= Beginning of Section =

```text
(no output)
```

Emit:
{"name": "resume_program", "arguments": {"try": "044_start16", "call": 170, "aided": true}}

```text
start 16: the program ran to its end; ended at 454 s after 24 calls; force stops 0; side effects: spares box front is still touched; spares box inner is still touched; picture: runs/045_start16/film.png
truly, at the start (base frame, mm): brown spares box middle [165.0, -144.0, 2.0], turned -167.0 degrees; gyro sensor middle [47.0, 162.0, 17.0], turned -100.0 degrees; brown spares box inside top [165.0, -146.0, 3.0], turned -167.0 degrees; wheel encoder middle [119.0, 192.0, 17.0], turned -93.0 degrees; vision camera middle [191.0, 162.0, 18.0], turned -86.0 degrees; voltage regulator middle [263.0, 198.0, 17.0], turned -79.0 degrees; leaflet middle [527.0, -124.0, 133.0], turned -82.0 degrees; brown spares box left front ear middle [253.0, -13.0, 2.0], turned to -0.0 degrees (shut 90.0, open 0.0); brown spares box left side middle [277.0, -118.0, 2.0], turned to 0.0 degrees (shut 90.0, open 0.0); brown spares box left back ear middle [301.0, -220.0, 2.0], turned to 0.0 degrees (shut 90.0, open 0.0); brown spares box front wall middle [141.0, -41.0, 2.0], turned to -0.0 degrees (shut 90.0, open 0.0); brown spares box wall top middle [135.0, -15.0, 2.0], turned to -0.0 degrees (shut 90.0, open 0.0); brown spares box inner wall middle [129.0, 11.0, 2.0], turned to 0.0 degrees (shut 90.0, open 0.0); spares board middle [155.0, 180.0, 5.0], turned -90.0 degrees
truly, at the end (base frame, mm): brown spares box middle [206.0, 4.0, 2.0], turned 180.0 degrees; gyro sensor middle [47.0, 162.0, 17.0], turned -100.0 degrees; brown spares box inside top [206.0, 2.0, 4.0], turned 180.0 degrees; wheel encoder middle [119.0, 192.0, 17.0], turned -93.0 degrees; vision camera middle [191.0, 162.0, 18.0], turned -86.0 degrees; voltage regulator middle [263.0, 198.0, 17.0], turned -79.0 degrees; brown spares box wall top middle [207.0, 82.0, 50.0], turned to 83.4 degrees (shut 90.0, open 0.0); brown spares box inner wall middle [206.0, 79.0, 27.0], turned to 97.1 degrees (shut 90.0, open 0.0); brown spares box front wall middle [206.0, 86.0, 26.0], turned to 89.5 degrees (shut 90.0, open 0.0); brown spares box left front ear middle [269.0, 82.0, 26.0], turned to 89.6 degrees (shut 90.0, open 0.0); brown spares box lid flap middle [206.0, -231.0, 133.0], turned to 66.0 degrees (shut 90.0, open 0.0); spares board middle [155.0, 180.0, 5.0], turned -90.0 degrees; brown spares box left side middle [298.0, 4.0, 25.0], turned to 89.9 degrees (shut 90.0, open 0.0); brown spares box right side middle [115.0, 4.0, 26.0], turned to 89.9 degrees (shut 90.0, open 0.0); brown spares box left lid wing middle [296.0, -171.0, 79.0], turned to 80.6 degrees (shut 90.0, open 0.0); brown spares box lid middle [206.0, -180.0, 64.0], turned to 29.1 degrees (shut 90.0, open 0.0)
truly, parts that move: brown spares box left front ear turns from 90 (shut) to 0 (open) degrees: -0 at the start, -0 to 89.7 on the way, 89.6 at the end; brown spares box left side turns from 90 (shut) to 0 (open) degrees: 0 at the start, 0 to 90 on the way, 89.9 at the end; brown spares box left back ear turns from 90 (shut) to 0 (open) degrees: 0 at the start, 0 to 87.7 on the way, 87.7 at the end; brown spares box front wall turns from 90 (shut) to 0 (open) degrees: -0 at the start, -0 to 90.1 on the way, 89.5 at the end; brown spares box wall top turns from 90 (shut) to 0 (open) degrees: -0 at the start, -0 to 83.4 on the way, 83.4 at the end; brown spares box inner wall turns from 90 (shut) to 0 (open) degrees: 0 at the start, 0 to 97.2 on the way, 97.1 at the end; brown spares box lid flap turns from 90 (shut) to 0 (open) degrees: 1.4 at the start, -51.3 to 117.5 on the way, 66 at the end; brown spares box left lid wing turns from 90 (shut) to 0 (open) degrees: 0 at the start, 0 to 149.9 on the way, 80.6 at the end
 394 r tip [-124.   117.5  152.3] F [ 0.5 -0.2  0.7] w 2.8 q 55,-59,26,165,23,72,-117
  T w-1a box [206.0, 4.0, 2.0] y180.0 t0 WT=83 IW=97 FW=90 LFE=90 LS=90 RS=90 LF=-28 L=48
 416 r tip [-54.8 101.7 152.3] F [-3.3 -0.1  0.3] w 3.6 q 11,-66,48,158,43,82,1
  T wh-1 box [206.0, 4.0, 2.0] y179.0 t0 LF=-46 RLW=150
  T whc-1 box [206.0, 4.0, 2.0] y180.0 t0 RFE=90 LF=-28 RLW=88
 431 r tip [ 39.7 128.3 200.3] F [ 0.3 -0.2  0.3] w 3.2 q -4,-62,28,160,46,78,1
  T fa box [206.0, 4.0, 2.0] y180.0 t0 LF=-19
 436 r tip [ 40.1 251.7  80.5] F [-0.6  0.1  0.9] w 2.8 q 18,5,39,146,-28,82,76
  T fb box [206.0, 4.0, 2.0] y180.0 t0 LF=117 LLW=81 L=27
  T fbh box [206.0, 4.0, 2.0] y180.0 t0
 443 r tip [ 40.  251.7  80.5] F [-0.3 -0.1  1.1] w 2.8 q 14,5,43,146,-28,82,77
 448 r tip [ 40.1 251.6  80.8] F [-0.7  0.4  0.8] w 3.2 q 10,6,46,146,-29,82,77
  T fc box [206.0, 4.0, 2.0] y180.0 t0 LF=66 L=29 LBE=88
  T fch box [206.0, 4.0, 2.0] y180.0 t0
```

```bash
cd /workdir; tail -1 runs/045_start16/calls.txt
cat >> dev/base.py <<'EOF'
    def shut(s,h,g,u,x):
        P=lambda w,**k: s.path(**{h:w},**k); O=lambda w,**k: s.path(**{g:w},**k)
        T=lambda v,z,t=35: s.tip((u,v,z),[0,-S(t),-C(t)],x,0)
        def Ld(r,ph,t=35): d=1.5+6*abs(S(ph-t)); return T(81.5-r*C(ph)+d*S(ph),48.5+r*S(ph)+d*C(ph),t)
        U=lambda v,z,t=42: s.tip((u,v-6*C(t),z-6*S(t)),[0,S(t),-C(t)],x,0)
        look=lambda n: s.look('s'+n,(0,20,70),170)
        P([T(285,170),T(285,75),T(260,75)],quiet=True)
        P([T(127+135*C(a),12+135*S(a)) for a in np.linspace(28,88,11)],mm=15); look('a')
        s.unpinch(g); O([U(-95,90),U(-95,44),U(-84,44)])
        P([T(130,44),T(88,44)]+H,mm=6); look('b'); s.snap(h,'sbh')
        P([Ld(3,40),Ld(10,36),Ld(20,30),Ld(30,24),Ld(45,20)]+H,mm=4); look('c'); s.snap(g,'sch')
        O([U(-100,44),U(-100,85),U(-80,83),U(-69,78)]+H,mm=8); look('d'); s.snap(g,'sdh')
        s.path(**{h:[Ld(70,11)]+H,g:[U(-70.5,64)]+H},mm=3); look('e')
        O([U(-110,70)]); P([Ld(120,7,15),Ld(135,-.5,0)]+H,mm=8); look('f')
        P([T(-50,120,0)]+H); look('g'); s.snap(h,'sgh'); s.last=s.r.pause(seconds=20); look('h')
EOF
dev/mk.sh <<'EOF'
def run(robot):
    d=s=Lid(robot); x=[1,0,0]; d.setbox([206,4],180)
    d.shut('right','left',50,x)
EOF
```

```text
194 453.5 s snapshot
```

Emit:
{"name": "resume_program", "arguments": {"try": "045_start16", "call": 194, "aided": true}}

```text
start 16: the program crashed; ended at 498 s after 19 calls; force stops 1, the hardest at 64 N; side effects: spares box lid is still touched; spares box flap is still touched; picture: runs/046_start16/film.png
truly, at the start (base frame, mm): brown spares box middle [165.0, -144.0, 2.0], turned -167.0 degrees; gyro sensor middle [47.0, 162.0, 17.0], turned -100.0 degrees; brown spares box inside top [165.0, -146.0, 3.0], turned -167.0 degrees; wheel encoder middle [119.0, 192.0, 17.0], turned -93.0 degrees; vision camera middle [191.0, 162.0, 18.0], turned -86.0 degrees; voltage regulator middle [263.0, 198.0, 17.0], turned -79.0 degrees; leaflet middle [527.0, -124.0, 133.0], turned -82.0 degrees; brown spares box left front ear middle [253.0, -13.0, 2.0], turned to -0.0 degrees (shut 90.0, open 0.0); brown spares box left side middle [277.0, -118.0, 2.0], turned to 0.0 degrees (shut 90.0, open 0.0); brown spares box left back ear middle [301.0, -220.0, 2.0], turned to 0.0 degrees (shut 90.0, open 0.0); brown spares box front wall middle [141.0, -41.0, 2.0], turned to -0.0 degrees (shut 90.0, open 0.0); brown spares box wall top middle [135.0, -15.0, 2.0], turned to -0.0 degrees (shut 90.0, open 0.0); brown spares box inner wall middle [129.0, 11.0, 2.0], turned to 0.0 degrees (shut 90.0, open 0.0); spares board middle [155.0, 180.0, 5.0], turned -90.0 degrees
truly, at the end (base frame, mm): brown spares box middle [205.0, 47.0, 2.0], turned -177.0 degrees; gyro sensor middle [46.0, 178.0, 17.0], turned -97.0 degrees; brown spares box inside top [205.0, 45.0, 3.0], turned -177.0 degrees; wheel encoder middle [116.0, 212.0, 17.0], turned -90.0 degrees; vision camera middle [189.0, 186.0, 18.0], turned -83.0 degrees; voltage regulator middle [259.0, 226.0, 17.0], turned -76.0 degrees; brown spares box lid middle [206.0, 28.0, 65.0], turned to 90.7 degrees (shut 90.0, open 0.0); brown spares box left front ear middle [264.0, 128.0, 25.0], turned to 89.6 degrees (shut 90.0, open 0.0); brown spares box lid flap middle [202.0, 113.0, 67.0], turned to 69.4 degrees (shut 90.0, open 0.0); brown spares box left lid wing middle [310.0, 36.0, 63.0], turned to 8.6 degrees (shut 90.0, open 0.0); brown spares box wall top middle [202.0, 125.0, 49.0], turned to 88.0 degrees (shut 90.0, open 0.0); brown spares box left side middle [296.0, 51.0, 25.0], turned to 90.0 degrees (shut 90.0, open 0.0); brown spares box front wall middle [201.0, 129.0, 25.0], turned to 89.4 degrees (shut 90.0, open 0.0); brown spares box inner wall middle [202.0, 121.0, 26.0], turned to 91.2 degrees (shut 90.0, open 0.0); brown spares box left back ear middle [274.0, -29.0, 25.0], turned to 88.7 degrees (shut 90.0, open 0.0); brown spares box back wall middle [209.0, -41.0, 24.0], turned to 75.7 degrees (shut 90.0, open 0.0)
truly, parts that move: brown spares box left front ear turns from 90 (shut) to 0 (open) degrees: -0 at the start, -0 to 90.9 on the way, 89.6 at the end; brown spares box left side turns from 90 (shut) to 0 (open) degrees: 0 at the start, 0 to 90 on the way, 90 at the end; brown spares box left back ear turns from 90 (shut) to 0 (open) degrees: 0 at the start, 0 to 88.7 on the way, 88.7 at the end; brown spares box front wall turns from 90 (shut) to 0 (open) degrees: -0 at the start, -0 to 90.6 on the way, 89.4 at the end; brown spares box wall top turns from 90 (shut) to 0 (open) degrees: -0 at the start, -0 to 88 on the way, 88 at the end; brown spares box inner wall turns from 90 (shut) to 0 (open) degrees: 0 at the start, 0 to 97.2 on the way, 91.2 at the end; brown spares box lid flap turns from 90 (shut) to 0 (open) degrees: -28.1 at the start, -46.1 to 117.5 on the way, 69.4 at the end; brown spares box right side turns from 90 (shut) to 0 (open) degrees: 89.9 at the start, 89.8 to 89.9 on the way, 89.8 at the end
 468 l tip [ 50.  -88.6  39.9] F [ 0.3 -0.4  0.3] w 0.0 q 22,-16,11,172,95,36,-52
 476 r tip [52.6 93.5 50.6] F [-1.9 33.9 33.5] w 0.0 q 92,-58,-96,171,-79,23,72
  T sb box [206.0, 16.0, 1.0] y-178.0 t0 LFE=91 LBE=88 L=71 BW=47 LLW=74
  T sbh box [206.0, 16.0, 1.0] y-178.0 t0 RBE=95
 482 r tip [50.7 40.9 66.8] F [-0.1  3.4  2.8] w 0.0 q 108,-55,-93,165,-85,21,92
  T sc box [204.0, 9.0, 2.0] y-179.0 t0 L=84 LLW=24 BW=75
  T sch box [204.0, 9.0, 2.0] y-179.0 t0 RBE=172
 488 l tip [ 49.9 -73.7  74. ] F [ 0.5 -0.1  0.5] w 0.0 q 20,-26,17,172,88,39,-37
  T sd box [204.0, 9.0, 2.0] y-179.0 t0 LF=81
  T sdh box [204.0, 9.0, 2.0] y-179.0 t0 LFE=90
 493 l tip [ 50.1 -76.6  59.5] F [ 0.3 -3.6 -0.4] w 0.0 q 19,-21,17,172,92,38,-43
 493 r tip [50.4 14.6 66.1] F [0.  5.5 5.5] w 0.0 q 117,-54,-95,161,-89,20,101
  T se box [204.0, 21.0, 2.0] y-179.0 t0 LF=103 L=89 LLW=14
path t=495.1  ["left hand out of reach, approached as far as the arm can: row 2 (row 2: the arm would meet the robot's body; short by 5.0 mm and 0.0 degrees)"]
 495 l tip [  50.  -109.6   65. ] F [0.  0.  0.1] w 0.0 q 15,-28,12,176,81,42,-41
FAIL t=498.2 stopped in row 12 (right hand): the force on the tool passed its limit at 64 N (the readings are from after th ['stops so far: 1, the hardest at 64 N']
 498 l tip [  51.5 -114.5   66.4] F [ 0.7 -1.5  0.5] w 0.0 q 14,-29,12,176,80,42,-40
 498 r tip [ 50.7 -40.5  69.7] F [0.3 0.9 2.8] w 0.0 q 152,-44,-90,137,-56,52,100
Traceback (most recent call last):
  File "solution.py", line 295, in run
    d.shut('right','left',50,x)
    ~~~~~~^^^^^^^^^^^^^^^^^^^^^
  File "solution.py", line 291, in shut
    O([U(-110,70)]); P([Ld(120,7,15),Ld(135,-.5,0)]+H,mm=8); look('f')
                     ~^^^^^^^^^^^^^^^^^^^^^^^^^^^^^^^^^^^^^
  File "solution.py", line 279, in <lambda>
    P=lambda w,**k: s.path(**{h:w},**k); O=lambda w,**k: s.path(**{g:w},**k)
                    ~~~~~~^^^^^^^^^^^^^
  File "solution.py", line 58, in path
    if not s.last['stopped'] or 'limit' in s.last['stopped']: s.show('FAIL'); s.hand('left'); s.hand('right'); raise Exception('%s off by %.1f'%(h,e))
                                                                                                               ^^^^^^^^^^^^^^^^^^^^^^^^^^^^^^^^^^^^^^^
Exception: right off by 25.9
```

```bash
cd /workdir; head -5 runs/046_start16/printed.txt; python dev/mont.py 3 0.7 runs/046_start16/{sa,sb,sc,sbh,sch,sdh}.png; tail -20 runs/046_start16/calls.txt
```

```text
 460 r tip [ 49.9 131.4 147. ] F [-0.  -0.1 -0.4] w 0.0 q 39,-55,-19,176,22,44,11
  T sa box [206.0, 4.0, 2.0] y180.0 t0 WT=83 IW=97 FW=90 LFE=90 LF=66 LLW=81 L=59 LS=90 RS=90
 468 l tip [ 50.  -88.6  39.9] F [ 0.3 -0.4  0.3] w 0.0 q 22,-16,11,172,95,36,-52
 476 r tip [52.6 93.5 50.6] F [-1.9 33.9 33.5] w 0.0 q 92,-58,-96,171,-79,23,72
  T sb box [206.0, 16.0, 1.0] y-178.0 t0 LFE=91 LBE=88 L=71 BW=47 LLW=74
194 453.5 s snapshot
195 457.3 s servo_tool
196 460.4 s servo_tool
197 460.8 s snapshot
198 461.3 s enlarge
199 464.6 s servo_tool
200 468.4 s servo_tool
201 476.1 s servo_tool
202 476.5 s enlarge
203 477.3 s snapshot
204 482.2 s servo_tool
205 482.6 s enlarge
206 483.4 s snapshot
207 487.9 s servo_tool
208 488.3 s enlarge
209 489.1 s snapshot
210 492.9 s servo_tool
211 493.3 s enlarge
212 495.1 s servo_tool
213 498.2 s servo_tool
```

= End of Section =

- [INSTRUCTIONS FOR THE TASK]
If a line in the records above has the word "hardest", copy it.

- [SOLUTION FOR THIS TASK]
start 16: the program crashed; ended at 498 s after 19 calls; force stops 1, the hardest at 64 N; side effects: spares box lid is still touched; spares box flap is still touched; picture: runs/046_start16/film.png
FAIL t=498.2 stopped in row 12 (right hand): the force on the tool passed its limit at 64 N (the readings are from after th ['stops so far: 1, the hardest at 64 N']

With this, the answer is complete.